Just as Huis Ten Bosch, a facsimile Dutch town, was erected outside the Japanese city of Nagasaki with painstaking authenticity, so Japanese Tuin was built in this remote corner of Belgium as a “stroll garden” in 17th-century Edo style, under the guidance of landscape architect Takayuki Inoue, to celebrate a partnership with the city of Itami, in Japan’s Hyogo prefecture.
Its 2.5 hectares (6.2 acres) make it the biggest such garden in Europe, and it is also – by virtue of being so utterly foreign – one of Hasselt’s top attractions.
Bridal couples pose against the backdrop of the Korokan ceremonial house, boisterous children dare each other to race across the Dragon Gate Waterfall, the Peace Bell gets a regular donging and the souvenir stalls at the end – ringed by 250 cherry trees – stock genuine artefacts such as calligraphy scrolls and takoyaki snacks.
“Throughout the ages, the Japanese have tried to preserve the essence of nature as much as possible, and the garden in Hasselt symbolises this,” says director Carl De Coster, who spent seven years working in Japan.
“To start off with, an expert gardener from Itami would come every few years to give some pointers and workshops on the pruning of Japanese pine trees, for example, but now we are pretty much able to run things ourselves.
“It’s a real oasis, and not at all something you would expect to find in this part of the country.”
Like the rest of Belgium, Limburg revels in its food and drinks – yet while the old staples of fries, beer and chocolate are available in abundance, there are distinct signs that the region’s chefs are branching out.
Michelin inspectors have raised their thumbs over the pigeon ravioli at The Thrill, in Genk, and chef Gary Kirchens’ fillet of lamb with parsley and nettle crust at Aurum, in Ordingen.

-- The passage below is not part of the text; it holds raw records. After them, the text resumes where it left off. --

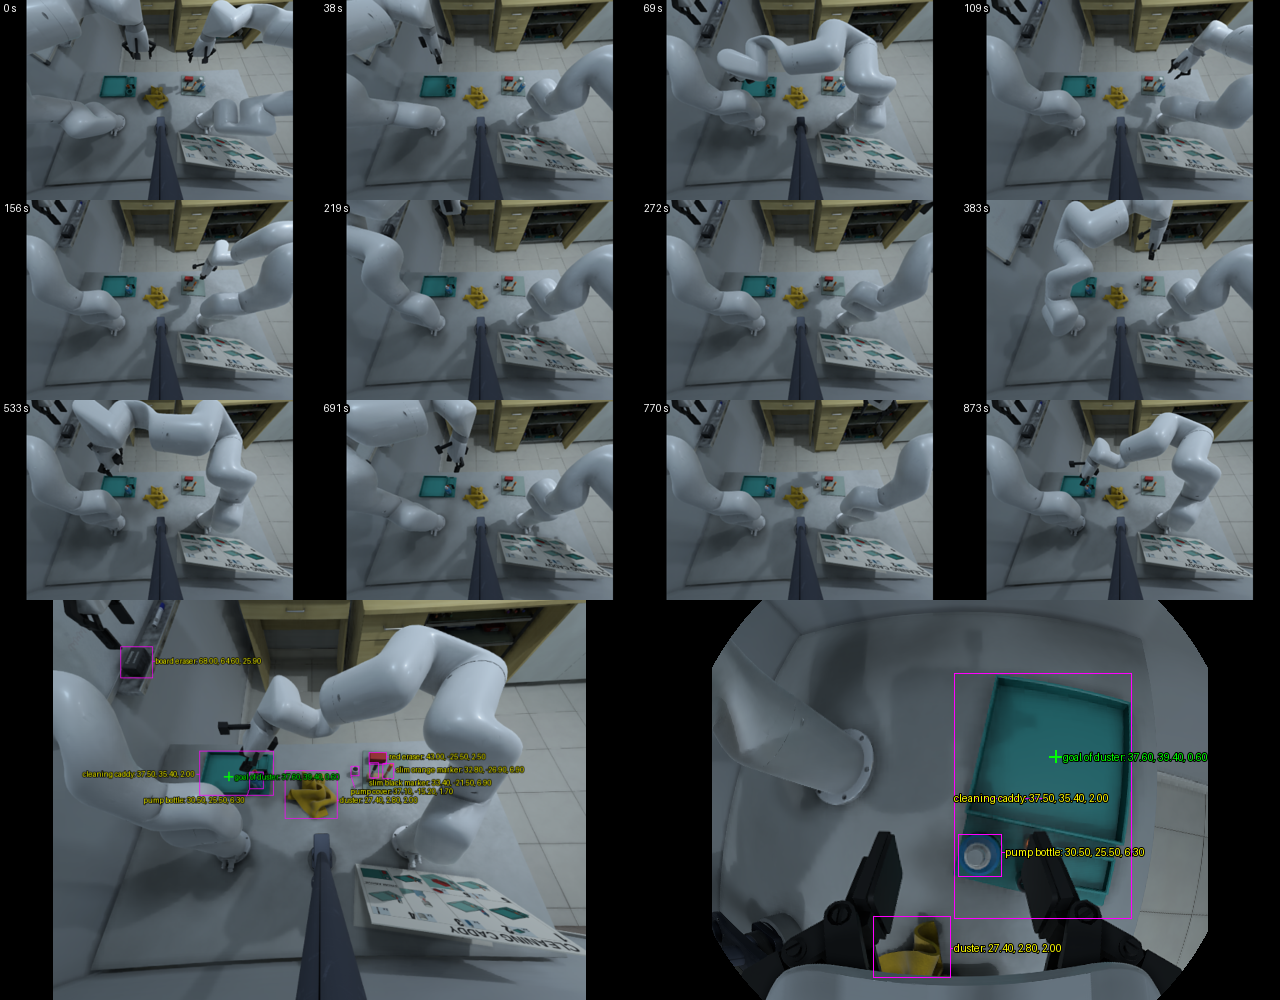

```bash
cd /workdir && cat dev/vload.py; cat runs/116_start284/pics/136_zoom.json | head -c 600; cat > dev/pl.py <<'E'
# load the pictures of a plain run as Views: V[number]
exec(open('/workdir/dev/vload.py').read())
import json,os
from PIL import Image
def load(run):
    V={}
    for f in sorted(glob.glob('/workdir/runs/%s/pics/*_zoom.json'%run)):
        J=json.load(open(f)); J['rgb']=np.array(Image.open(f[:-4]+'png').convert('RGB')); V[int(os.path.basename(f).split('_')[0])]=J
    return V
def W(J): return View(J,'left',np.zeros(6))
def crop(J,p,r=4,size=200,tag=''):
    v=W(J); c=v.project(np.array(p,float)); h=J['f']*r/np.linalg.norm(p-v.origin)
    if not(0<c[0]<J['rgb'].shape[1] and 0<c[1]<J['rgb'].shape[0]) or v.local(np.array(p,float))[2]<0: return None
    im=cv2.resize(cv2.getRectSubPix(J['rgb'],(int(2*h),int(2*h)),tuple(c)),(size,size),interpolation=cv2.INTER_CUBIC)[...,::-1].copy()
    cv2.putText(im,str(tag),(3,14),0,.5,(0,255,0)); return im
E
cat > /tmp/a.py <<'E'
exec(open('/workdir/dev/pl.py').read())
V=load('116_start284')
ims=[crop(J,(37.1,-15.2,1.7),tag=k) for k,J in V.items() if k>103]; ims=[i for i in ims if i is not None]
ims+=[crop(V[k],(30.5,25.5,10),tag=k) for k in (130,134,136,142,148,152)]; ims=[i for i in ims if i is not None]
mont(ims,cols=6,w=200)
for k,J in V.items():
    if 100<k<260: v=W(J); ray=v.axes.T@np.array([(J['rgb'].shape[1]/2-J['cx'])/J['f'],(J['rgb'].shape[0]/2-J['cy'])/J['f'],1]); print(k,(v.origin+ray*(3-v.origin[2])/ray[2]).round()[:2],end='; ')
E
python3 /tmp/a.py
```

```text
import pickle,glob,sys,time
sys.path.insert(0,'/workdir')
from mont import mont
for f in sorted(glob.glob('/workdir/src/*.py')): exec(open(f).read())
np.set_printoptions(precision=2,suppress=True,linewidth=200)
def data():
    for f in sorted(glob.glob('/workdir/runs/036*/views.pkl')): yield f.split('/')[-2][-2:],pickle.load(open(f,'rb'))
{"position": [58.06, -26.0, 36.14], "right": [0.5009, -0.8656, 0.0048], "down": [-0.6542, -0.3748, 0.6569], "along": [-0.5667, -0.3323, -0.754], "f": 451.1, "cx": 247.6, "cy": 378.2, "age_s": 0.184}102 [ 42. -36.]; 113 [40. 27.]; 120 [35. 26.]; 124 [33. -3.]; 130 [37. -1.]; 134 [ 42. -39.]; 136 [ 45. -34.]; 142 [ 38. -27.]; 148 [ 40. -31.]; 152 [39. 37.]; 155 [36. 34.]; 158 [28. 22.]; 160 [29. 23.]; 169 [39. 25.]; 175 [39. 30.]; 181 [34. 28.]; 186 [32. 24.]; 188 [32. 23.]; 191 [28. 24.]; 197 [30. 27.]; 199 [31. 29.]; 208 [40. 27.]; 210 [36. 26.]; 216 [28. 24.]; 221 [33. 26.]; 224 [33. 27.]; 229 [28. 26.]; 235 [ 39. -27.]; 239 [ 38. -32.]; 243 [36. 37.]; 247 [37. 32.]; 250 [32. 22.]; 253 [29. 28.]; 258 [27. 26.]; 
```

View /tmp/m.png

A recent arrival on the restaurant scene, Het Cordaat, which anchors a brand-new campus for start-ups, scale-ups and corporations on the edge of Hasselt, is part of the extensive culinary fiefdom of the 2024 Gault & Millau entrepreneur of the year, Dimitri Beckers.
With soaring ceilings and plate-glass windows, abundant greenery, and marble-topped tables, it serves items such as smoked eel and slow-cooked rabbit roll, as well as an entire menu page devoted to variations on the theme of gin and tonic.
“Nowhere else in the world offers the same amount of diversity and quality of food over such a small surface area [as Limburg],” says Femke Vandevelde, author of Belgium for Foodies.
“Plates of green, wild herbs, flowers and seeds that are not camouflaged by sauces, butter or added fats are things that make me happy. The soil here bursts with quality products like ground chicory, hop shoots, asparagus, and I like to be able to taste them in all their purity.”
A subtle, old-school hospitality is prevalent in Belgium’s less travelled regions. It is rare to come across someone in Limburg who does not have some command of English, halting or otherwise, and an eagerness to help.
That might entail scampering down a supermarket aisle in search of a particular brand of the thin gingerbread biscuit called speculaas, deciphering a bus timetable or wrestling with an unstaffed petrol pump that does not like foreign credit cards.
The pace of life is relaxed and hospitable too.
Town councils hire out bicycles at a mere €0.45 an hour; pavements, square and parks – even Labiomista and the Japanese Garden – may be busy at times but never frantic; grown men (and women) browse Tintin, Asterix and a host of other favourite titles for hours in comic stores; car-rental managers dispense free lollipops; and it is no surprise to turn a corner and find a bowler-hatted gent spinning out tunes on his antique barrel organ.